Lu Chen D, Kraus Martin F, Potsaid Benjamin, Liu Jonathan J, Choi Woojhon, Jayaraman Vijaysekhar, Cable Alex E, Hornegger Joachim, Duker Jay S, Fujimoto James G
Department of Electrical Engineering and Computer Science and Research Laboratory of Electronics, Massachusetts Institute of Technology, Cambridge, MA, USA.
Department of Electrical Engineering and Computer Science and Research Laboratory of Electronics, Massachusetts Institute of Technology, Cambridge, MA, USA ; Pattern Recognition Lab and School of Advanced Optical Technologies, University Erlangen-Nuremberg, Erlangen, Germany.
Biomed Opt Express. 2013 Dec 20;5(1):293-311. doi: 10.1364/BOE.5.000293.
We developed an ultrahigh speed, handheld swept source optical coherence tomography (SS-OCT) ophthalmic instrument using a 2D MEMS mirror.

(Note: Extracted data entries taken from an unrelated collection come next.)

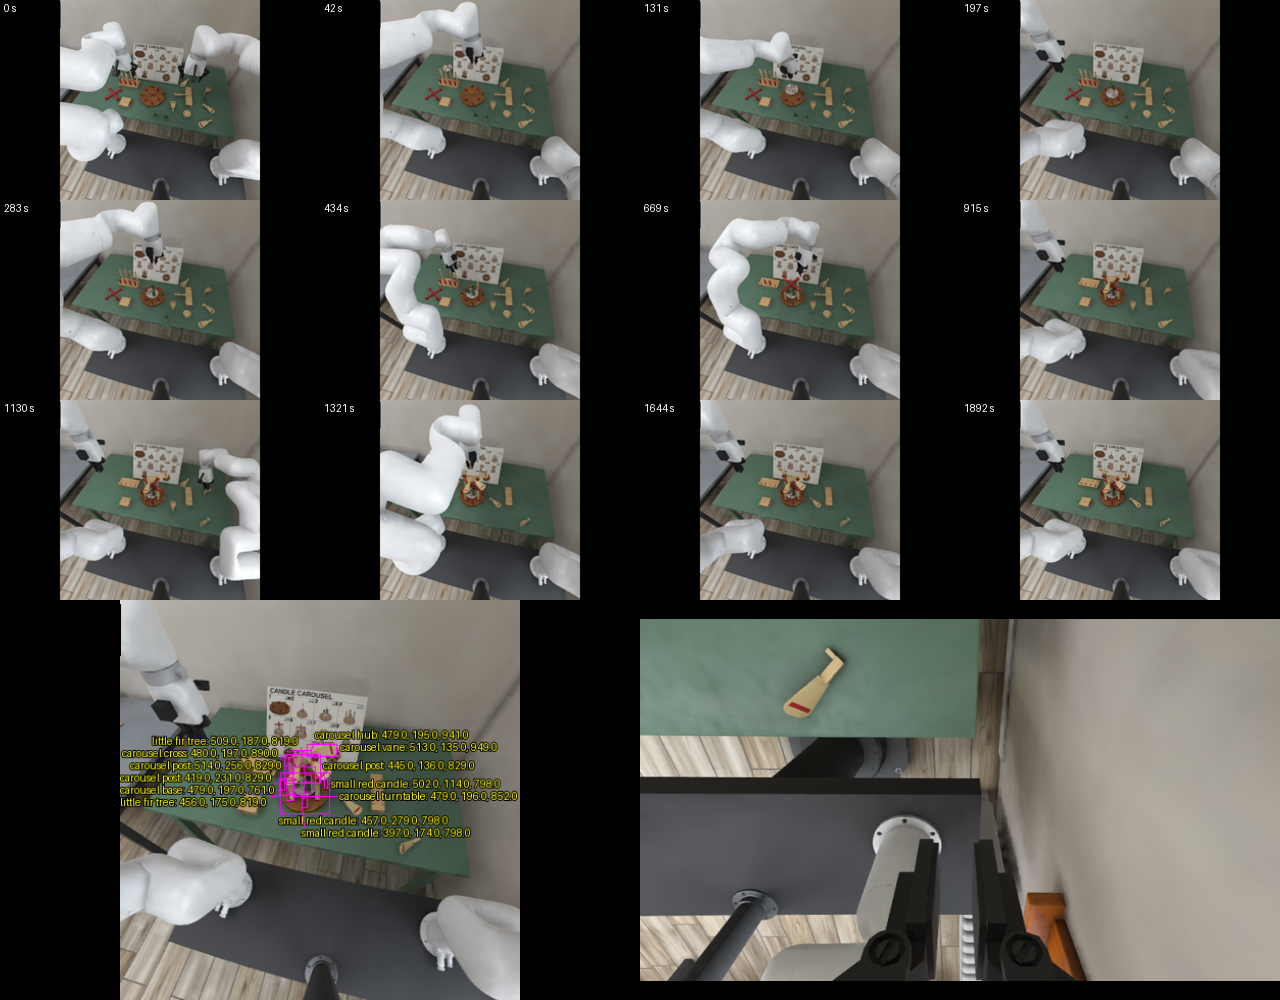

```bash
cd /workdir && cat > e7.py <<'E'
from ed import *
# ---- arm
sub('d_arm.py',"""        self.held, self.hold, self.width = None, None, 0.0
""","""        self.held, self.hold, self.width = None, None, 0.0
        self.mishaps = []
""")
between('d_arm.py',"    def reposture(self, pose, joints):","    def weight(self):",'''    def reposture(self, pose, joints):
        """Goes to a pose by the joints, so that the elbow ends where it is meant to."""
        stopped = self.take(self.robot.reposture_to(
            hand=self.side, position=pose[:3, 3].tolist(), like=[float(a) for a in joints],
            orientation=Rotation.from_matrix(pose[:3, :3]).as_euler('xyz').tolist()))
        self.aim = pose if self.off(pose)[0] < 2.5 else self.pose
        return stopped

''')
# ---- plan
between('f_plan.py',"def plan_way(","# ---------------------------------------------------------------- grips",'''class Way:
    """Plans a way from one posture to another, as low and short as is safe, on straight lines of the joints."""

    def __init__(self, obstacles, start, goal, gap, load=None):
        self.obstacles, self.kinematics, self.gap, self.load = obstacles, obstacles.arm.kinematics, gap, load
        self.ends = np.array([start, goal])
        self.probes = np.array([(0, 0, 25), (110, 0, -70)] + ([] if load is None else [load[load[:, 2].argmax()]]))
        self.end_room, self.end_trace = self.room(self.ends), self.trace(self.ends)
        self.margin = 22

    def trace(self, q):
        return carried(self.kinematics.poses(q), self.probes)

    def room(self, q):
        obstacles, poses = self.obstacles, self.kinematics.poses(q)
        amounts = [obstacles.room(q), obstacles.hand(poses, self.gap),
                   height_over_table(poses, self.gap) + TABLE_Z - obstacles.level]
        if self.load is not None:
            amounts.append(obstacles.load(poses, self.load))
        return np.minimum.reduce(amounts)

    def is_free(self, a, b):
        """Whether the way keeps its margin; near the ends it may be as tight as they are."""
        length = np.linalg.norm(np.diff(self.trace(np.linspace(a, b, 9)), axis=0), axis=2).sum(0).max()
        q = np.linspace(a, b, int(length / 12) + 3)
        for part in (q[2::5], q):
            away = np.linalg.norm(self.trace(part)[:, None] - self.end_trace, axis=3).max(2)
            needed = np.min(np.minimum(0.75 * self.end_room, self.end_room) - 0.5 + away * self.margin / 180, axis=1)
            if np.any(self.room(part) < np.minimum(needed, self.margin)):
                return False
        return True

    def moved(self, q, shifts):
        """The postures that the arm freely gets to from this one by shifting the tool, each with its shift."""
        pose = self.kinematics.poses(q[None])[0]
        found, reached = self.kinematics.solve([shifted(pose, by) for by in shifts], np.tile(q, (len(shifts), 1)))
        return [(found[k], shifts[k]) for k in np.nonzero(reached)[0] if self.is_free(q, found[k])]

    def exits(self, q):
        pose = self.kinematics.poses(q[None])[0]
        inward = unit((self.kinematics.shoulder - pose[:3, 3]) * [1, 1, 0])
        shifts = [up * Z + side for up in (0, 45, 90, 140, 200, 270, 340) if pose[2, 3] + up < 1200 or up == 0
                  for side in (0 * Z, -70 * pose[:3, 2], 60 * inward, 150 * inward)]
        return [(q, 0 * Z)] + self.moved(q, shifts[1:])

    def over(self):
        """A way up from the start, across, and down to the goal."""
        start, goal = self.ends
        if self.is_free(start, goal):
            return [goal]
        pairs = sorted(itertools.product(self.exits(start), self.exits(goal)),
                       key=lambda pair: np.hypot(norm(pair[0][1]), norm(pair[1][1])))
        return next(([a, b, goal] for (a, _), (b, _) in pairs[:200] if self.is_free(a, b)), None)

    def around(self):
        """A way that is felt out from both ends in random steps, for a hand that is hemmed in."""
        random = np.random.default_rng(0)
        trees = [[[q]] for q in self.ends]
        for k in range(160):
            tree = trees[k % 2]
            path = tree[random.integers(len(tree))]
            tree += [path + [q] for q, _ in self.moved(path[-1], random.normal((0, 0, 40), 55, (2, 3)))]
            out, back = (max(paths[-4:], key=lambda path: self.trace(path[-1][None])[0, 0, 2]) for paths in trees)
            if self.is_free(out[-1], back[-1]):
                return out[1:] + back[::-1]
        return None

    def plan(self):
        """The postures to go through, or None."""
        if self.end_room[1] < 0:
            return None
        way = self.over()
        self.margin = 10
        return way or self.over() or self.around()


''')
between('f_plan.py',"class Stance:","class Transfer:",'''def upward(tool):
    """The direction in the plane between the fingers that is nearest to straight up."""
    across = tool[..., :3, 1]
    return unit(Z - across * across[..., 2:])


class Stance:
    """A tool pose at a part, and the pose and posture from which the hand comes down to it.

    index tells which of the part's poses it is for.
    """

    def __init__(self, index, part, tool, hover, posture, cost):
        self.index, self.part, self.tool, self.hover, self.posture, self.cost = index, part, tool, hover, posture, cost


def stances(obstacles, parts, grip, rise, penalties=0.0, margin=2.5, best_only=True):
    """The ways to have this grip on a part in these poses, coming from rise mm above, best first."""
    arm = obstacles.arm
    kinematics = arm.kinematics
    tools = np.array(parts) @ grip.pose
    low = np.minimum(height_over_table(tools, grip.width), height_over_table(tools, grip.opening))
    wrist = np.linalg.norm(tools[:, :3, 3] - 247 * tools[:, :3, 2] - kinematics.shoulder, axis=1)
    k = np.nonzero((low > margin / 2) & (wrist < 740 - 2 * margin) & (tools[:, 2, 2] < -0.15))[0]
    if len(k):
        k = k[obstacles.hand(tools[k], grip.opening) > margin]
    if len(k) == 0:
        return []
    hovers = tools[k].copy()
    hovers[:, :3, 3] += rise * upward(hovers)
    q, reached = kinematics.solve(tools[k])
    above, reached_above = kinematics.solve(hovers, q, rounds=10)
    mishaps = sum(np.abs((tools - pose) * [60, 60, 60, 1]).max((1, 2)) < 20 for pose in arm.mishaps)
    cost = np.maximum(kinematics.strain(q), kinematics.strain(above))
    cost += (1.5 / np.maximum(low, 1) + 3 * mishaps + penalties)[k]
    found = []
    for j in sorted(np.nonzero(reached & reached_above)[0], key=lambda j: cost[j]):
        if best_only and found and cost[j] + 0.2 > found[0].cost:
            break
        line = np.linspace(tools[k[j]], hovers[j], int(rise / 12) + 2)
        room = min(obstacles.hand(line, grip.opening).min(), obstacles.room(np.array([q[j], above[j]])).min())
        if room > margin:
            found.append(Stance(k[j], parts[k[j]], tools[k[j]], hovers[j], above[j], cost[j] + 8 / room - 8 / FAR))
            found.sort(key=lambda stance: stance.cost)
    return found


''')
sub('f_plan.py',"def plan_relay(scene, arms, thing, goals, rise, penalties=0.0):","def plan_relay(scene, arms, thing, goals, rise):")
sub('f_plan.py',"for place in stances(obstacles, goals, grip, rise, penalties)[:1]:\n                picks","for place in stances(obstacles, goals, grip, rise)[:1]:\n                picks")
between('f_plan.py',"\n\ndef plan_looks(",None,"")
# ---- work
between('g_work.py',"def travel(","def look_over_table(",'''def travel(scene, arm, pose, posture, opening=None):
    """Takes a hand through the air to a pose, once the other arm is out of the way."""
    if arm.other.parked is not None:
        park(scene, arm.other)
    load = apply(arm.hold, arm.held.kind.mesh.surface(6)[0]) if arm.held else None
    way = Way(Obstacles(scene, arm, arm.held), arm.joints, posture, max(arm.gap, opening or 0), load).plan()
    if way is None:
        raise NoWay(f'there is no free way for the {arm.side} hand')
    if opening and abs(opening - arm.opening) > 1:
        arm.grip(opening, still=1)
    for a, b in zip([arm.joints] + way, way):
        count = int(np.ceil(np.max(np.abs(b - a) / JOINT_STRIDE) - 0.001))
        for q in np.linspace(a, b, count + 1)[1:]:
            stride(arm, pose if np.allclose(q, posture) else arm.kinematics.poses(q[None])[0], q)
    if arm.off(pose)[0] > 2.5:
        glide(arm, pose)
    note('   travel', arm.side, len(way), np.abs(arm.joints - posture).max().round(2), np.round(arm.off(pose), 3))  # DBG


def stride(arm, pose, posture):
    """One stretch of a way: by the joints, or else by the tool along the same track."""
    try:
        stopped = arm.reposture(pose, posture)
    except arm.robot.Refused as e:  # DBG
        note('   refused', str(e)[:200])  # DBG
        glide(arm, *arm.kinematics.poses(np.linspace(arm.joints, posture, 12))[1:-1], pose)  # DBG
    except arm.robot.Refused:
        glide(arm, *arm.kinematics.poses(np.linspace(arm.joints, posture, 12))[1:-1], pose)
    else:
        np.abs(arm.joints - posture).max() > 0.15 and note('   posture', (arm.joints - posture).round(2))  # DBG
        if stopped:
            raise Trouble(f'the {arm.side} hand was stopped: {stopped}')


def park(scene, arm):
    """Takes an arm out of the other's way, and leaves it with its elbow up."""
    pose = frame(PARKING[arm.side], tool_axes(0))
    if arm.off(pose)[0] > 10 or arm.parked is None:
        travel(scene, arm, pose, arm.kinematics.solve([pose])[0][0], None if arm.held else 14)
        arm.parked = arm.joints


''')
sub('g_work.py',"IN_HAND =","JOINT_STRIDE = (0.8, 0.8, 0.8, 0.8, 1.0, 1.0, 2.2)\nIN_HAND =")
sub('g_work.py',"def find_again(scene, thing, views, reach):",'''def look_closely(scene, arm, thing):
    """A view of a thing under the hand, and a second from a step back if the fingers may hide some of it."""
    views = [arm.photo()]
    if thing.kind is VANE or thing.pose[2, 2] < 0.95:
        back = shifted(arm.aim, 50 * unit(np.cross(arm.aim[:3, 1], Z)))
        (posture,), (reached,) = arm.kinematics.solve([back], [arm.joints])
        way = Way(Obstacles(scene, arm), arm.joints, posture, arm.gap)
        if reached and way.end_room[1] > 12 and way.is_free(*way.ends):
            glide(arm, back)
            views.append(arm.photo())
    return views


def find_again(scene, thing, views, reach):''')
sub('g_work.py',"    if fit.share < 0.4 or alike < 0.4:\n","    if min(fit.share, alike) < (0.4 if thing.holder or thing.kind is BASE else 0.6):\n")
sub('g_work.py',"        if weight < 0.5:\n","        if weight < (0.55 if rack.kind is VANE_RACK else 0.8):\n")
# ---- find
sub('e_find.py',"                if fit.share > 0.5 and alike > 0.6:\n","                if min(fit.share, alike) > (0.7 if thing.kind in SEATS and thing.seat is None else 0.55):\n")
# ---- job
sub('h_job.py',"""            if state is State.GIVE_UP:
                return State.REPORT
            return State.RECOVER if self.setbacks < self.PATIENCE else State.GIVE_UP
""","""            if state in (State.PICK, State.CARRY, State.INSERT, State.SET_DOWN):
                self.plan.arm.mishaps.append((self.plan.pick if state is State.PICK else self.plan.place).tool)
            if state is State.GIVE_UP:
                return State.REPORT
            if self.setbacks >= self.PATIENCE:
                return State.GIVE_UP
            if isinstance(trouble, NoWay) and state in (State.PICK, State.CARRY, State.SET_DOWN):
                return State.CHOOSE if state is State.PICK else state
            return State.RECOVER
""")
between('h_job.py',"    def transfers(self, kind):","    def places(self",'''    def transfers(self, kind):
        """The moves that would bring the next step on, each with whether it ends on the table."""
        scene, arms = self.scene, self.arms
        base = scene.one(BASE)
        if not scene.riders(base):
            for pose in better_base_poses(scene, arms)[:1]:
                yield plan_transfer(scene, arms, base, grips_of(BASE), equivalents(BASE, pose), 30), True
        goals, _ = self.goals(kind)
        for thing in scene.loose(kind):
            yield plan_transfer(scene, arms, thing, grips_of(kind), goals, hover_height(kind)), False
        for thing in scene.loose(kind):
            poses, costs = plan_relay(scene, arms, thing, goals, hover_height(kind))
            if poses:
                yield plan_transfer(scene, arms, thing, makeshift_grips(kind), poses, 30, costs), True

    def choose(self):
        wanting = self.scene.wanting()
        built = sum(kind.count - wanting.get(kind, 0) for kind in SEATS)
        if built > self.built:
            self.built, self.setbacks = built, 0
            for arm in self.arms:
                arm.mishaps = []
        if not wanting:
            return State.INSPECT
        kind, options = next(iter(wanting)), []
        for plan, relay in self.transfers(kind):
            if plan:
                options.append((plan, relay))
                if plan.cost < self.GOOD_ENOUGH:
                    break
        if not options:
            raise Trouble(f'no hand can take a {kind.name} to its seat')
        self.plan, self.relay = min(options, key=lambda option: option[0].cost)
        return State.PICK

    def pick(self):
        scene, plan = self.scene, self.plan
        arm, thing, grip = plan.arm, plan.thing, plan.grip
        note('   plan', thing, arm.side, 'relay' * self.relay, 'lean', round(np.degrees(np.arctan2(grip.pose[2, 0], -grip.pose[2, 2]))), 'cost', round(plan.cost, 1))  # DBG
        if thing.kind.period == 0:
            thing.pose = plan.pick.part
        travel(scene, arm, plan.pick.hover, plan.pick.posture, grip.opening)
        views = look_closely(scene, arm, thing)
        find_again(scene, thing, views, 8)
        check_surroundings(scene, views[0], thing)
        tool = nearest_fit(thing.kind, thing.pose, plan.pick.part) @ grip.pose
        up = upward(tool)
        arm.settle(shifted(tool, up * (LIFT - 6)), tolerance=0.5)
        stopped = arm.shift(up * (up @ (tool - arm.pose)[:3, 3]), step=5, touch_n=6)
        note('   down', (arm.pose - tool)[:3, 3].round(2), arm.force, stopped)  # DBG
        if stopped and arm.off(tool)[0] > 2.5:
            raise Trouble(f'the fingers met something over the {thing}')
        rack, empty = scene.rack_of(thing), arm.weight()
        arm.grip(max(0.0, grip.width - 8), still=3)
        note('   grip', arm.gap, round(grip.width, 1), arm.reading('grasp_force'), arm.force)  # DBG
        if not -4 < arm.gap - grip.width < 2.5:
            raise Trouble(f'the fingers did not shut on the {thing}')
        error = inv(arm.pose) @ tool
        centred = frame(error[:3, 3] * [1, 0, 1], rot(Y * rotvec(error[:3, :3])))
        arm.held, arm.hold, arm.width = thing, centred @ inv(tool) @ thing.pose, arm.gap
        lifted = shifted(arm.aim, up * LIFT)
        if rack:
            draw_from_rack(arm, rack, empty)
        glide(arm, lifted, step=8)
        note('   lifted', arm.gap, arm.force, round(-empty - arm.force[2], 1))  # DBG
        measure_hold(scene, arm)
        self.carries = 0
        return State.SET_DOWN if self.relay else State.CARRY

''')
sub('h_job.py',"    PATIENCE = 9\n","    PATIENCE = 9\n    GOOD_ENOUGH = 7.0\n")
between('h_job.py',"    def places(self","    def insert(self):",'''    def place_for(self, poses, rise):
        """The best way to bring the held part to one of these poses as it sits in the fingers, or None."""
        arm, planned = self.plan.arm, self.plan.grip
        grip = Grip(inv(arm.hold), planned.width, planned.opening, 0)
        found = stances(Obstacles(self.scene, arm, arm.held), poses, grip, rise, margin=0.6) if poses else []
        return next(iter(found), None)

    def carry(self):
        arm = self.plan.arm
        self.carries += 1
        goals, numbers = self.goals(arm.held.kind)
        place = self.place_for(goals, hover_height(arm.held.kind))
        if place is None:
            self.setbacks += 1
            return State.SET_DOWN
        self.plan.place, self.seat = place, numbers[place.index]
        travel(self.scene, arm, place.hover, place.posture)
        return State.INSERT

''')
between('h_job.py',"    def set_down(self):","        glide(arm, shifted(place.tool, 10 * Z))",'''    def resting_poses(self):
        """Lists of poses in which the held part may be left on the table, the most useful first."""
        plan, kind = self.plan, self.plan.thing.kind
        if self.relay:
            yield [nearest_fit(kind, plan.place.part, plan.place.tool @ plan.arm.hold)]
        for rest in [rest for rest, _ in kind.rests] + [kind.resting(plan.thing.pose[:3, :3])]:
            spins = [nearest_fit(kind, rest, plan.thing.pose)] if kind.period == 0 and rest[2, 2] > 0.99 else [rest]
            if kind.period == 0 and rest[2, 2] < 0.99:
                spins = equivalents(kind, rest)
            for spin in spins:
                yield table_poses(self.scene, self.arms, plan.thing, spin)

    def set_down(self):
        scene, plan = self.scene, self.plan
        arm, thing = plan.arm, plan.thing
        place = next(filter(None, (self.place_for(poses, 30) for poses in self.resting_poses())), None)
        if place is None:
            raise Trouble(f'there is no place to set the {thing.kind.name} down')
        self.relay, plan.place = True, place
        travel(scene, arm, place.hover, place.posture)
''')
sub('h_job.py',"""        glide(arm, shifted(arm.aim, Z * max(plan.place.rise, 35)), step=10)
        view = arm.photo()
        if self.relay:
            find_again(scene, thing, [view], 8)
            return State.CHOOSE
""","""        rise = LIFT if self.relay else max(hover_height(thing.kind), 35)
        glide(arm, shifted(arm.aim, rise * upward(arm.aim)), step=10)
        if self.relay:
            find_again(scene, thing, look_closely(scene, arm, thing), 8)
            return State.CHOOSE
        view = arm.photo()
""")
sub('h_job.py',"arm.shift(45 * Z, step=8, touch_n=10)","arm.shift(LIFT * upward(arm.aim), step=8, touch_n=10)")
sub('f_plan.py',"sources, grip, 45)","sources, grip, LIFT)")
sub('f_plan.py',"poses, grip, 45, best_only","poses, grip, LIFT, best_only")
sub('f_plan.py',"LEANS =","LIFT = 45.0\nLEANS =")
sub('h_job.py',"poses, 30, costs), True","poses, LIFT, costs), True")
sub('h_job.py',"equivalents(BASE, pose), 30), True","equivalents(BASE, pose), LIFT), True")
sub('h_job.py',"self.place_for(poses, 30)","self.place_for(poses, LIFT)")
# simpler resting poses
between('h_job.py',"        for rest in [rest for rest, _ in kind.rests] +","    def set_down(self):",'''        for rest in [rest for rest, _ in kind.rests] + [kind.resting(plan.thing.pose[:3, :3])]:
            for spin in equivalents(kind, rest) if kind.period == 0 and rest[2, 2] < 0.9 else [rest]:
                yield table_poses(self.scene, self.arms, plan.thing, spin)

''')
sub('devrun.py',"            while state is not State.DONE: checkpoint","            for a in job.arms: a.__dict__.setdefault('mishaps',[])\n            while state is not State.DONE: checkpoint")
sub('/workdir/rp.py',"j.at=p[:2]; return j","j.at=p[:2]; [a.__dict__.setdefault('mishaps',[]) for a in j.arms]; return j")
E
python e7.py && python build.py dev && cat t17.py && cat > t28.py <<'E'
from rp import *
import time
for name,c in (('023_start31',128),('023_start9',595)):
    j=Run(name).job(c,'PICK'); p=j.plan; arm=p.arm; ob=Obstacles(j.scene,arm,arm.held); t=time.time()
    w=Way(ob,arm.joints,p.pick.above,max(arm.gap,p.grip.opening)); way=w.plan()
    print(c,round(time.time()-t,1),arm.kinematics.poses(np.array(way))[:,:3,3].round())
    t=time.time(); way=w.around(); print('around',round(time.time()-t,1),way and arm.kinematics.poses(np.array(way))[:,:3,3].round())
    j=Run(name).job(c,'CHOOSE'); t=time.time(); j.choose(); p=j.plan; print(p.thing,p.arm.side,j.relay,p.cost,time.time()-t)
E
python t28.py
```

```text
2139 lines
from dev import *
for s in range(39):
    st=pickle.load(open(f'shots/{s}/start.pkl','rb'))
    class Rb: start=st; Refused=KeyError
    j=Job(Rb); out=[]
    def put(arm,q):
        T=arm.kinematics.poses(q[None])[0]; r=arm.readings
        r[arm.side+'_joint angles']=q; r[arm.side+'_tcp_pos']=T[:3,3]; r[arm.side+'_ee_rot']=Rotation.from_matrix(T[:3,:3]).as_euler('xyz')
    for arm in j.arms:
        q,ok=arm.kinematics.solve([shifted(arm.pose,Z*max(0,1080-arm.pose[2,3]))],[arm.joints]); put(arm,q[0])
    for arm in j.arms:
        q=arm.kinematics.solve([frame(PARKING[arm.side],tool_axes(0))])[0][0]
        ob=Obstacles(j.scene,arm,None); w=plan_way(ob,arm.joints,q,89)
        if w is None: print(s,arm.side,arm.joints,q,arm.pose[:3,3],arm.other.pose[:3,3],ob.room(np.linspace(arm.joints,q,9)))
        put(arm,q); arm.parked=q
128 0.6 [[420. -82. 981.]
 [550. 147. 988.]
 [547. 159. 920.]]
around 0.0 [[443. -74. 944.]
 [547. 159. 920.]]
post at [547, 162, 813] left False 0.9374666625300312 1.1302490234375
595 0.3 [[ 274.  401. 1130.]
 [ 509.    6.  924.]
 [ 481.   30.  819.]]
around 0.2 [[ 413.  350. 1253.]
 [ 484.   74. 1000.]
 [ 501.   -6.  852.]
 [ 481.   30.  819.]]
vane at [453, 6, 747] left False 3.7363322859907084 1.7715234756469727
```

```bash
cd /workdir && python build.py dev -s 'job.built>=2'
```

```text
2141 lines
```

A vertical cavity surface-emitting laser (VCSEL) operating at 1060 nm center wavelength yielded a 350 kHz axial scan rate and 10 µm axial resolution in tissue. The long coherence length of the VCSEL enabled a 3.08 mm imaging range with minimal sensitivity roll-off in tissue. Two different designs with identical optical components were tested to evaluate handheld OCT ergonomics. An iris camera aided in alignment of the OCT beam through the pupil and a manual fixation light selected the imaging region on the retina. Volumetric and high definition scans were obtained from 5 undilated normal subjects. Volumetric OCT data was acquired by scanning the 2.4 mm diameter 2D MEMS mirror sinusoidally in the fast direction and linearly in the orthogonal slow direction. A second volumetric sinusoidal scan was obtained in the orthogonal direction and the two volumes were processed with a software algorithm to generate a merged motion-corrected volume. Motion-corrected standard 6 x 6 mm(2) and wide field 10 x 10 mm(2) volumetric OCT data were generated using two volumetric scans, each obtained in 1.4 seconds. High definition 10 mm and 6 mm B-scans were obtained by averaging and registering 25 B-scans obtained over the same position in 0.57 seconds. One of the advantages of volumetric OCT data is the generation of en face OCT images with arbitrary cross sectional B-scans registered to fundus features. This technology should enable screening applications to identify early retinal disease, before irreversible vision impairment or loss occurs. Handheld OCT technology also promises to enable applications in a wide range of settings outside of the traditional ophthalmology or optometry clinics including pediatrics, intraoperative, primary care, developing countries, and military medicine.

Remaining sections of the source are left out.